Jul. 13th, 2004

Yum!

Jul. 13th, 2004 09:18 pm
todayiamadaisy: (Default)
The woman ahead of me in the 8 items or less queue this afternoon had:
  1. a packet of smoked herrings; and

  2. a small carton of rum and raisin ice-cream.

There’s an evening meal to savour.

I went back to my old school today, sort of. When I was in Year 12, the Sisters of Mercy girls’ school I attended merged with the Christian Brothers boys’ school around the corner. The boys’ school became the senior campus and so I finished my school days there. Today I was at the junior campus, the old convent otherwise known as Snans (St Ann’s, if you speak clearly). I don’t know why I was surprised to find it hasn’t changed much. The office has been renovated and the artwork on the walls is different, but everything else seems to be more or less the same. I really wanted to take a stroll down what used to be the Year 9 corridor (and may still be, for all I know) to see if the gruesome tableau of Jesus being taken from the cross is still there, but I didn’t get a chance. I hope it is still there, disturbing new generations of students (although it was never as disturbing as the head-of-Jesus-in-a-box that used to be in the nuns’ chapel).

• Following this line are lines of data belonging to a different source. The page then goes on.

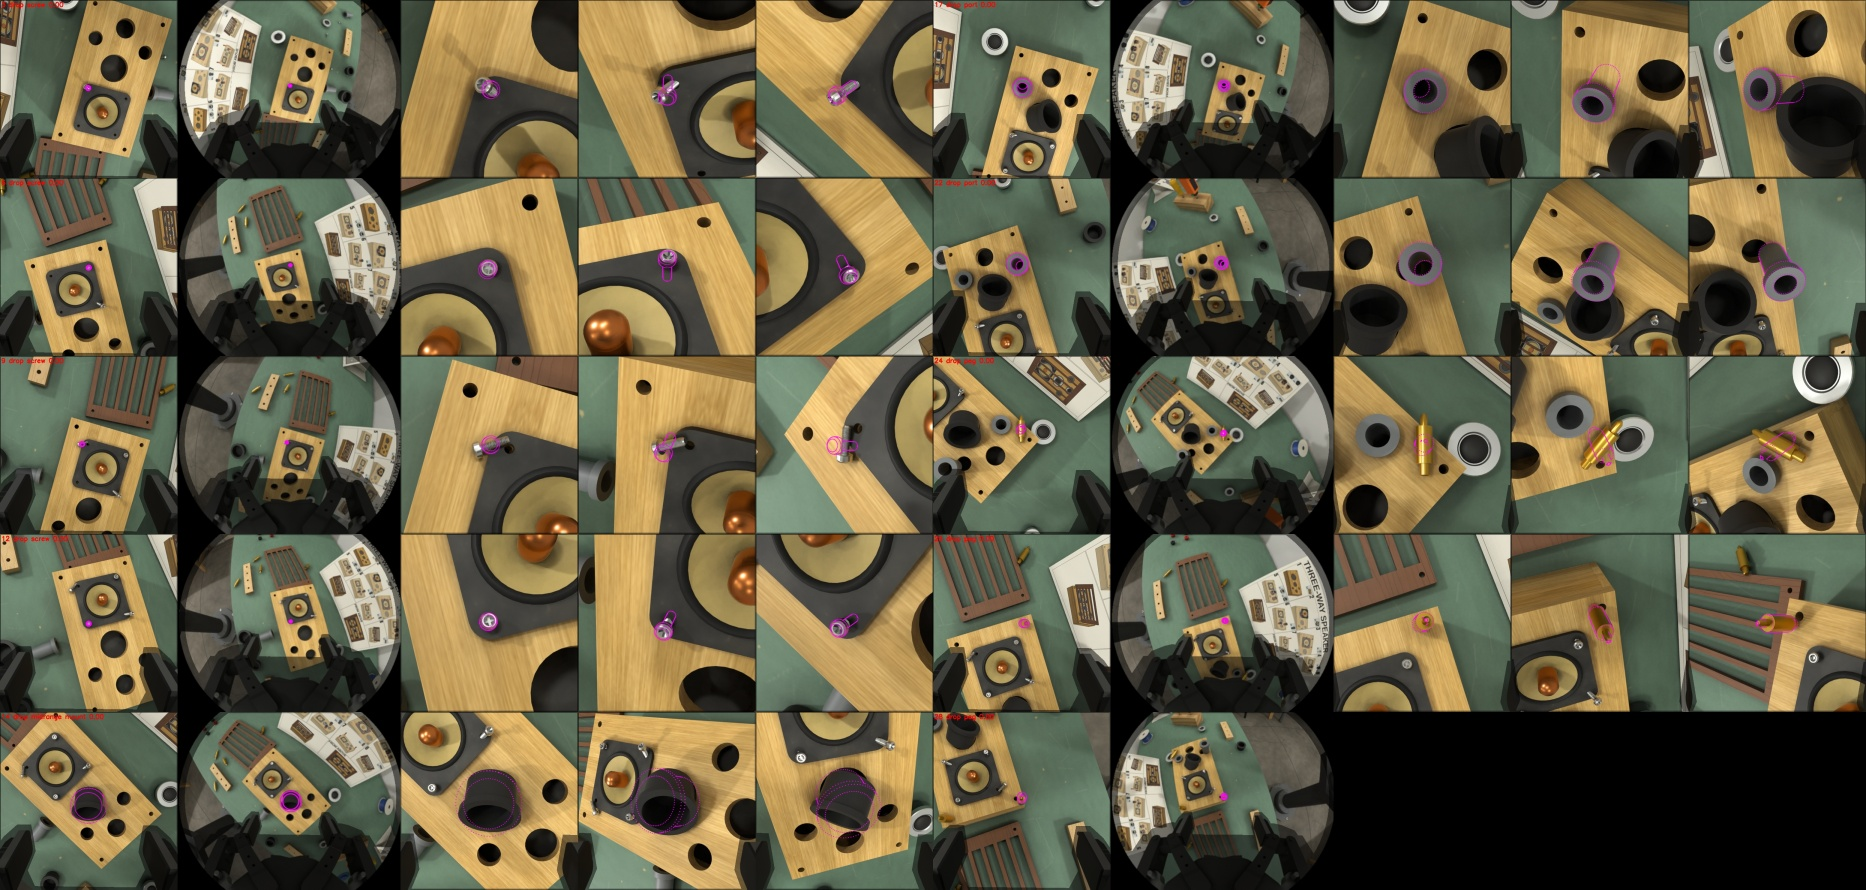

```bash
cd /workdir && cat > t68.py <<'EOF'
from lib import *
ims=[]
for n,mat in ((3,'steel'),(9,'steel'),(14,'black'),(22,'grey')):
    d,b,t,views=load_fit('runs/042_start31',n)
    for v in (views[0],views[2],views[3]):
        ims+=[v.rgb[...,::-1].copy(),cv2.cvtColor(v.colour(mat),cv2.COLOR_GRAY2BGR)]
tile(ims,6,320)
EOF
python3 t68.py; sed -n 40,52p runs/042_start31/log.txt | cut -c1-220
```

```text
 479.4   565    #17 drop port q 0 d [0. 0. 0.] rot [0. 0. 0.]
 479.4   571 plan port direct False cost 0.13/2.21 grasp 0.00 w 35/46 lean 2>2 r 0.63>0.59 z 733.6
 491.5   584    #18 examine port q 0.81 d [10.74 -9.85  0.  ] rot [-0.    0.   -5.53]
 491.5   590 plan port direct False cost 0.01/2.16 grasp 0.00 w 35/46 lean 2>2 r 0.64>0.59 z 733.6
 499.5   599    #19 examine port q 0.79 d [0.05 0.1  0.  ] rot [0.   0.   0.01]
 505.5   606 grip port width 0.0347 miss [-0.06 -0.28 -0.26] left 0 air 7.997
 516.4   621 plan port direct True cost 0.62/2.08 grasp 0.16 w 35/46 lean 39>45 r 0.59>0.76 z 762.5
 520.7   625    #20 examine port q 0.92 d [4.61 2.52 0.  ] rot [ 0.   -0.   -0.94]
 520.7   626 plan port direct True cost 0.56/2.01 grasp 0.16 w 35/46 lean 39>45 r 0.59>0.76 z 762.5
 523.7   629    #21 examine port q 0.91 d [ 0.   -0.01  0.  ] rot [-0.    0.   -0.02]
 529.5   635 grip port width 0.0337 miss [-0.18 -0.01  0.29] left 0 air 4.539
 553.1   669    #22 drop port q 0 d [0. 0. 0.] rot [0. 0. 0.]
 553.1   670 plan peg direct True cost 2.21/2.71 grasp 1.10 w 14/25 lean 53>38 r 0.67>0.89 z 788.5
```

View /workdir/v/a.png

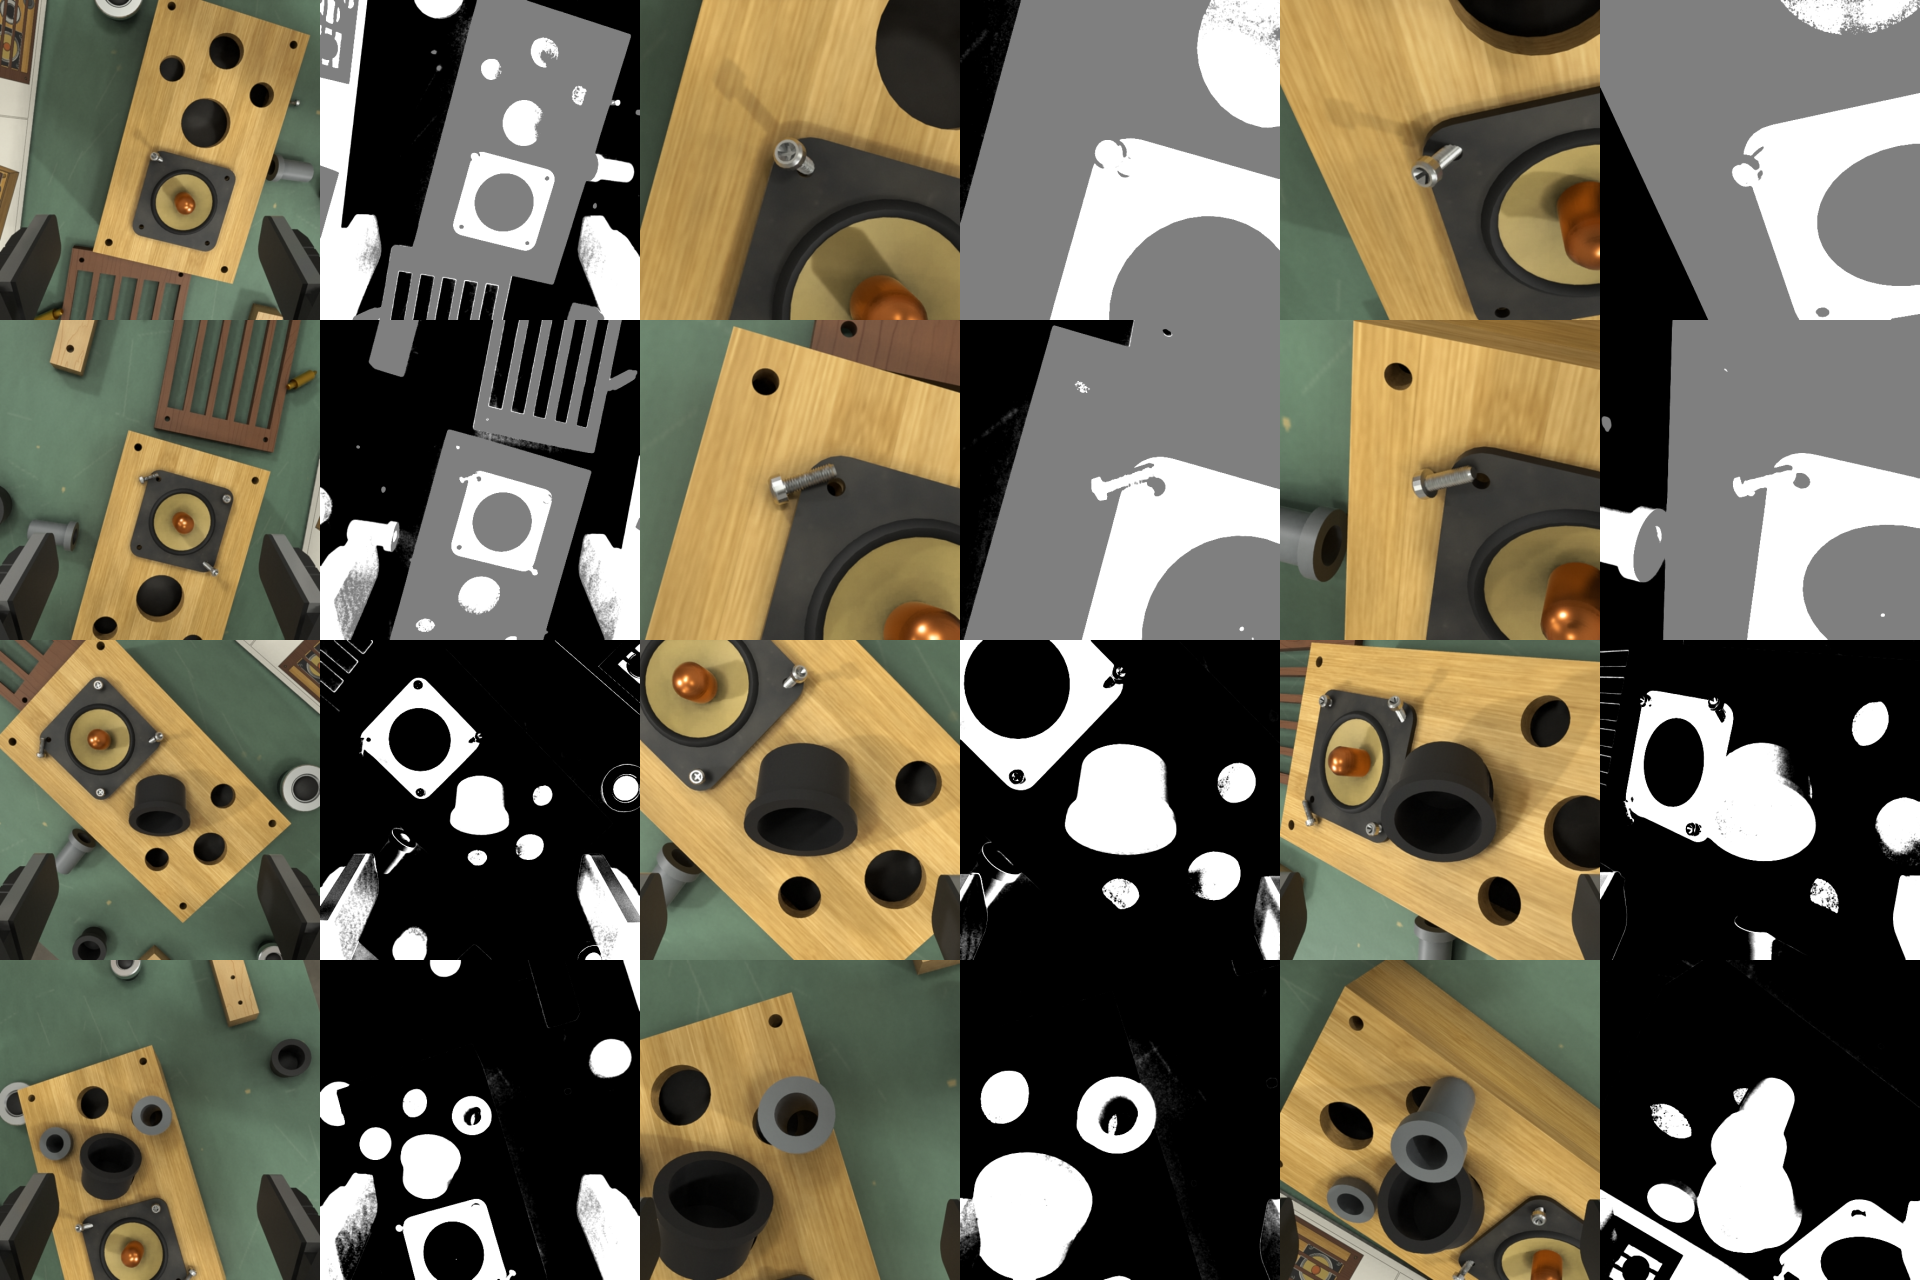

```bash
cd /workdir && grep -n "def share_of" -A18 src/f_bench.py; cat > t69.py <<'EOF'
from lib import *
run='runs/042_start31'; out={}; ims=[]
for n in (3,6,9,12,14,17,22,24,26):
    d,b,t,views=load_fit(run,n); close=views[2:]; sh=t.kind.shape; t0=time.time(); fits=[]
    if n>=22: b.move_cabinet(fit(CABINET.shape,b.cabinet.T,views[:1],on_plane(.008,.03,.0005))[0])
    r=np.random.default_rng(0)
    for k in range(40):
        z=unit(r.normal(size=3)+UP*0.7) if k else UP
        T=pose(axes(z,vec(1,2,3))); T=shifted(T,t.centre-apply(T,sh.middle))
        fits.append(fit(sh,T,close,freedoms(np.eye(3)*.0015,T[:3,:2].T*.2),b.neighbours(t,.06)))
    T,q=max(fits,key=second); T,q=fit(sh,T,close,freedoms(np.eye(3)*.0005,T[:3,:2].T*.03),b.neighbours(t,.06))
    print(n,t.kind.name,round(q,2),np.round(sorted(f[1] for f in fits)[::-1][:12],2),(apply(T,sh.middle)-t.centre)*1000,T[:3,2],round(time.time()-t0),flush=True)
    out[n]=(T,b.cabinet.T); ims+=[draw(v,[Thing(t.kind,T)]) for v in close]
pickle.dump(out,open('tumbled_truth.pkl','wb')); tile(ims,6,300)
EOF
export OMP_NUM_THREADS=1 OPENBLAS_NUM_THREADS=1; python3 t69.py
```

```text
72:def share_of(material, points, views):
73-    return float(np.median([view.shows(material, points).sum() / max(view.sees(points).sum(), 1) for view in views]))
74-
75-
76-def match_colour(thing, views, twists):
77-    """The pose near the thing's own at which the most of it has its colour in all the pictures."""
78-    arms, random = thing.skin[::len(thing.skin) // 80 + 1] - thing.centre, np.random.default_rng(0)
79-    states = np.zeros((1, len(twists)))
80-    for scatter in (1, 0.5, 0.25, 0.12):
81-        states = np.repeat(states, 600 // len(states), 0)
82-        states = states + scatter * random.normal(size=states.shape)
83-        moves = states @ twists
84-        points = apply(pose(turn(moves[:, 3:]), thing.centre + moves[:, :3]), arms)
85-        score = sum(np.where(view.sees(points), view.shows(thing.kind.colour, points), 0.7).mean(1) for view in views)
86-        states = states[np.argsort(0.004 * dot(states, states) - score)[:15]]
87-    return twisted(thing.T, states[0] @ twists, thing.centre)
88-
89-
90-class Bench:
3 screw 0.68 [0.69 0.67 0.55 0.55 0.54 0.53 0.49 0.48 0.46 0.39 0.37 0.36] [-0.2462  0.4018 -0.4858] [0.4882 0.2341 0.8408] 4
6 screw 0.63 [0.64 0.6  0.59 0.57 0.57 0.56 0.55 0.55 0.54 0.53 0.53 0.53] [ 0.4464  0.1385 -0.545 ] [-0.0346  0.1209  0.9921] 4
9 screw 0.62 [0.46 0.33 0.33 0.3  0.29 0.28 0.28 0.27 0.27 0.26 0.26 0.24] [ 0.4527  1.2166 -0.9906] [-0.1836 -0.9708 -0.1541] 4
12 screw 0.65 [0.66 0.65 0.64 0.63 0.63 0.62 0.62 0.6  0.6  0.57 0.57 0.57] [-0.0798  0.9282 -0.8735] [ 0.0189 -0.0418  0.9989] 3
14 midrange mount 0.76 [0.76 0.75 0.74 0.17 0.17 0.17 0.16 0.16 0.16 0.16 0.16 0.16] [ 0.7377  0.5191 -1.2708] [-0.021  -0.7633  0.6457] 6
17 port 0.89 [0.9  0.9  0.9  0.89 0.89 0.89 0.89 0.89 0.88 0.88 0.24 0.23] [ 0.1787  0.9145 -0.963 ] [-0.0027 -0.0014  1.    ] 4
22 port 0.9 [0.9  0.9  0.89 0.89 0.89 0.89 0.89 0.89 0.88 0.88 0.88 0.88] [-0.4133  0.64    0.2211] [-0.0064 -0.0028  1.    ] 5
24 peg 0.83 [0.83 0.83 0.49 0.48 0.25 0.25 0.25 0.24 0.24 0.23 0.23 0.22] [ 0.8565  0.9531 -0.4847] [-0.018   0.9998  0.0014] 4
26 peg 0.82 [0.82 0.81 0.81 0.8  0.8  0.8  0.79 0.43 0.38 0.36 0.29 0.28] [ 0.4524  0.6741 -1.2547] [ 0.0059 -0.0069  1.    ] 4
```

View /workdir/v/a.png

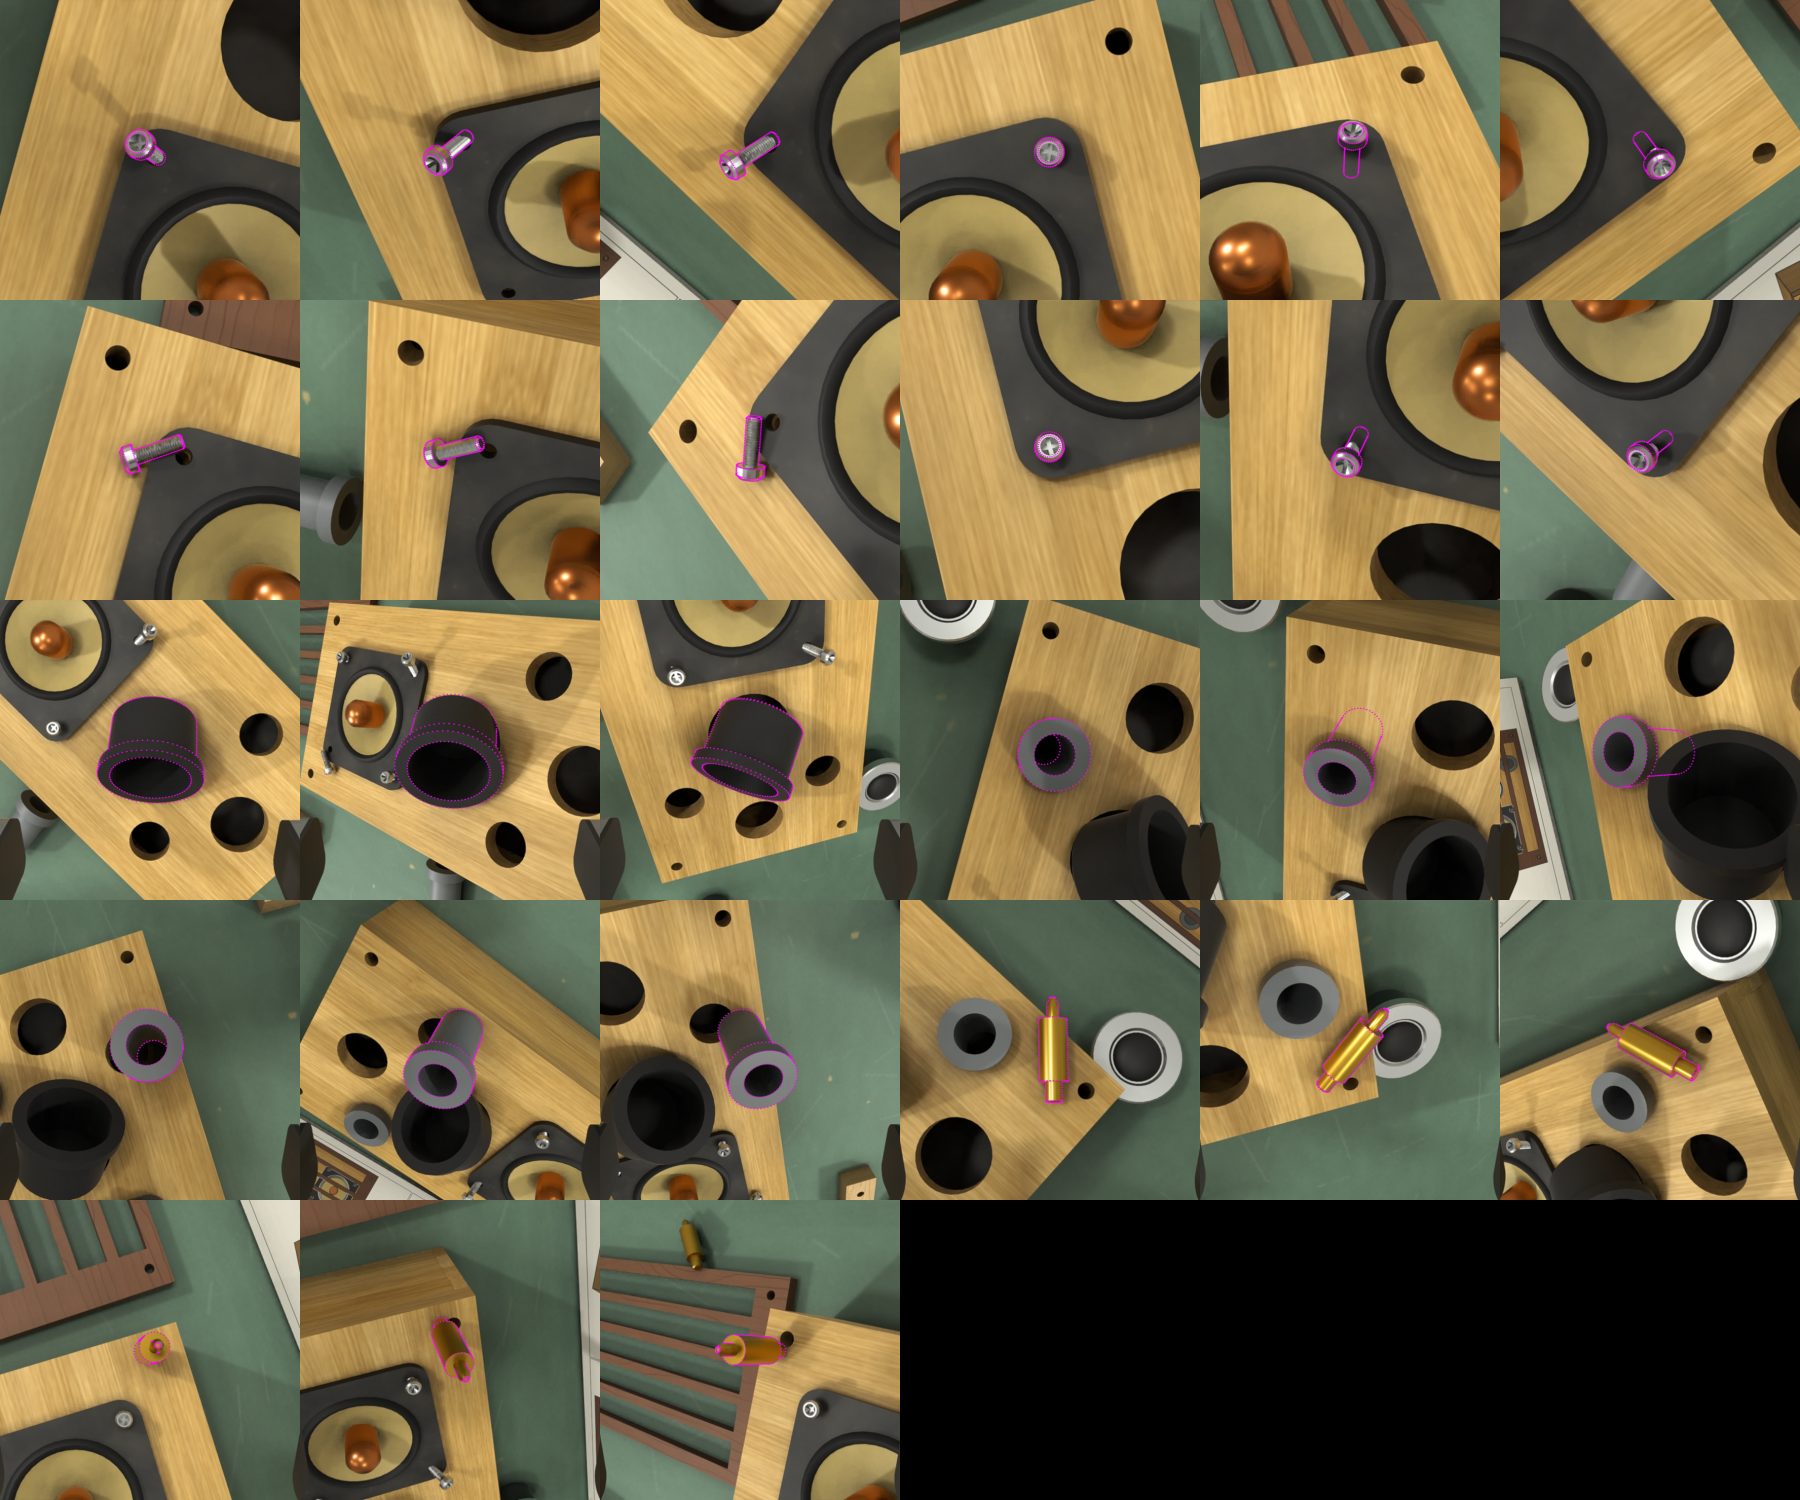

This semester I will be doing a community history project, which I’m looking forward to immensely. I have to do a brief history of a local primary school, for which I plan on returning to my childhood primary school of St Marcellus, and a longer history on a community feature of my choosing. I haven’t chosen it yet, but it will be something from my hometown of Purnim (some thirty or so minutes from the City by the Sea). The curious dynamics of small - nay, tiny - country towns mean that I am still a local, despite not having lived there for twelve years, while current citizens are newcomers and will stay newcomers for the rest of their lives. In preparation for this history, I have been reading through my grandmother’s old diaries. They go back to 1956 (earlier ones have been lost, alas) and contain the wisdom of the ages. Australia’s twentieth century Samuel Pepys:

Wednesday, 11 August 1965

Sold Beryl. Got £28-1 for her. We went to town later. Chris said Billie didn’t have his will signed.


I assume Beryl was a cow (actually, I know Beryl was a cow, because earlier she had a calf). No idea who Chris and Billie were, but I hope Billie signed his will eventually.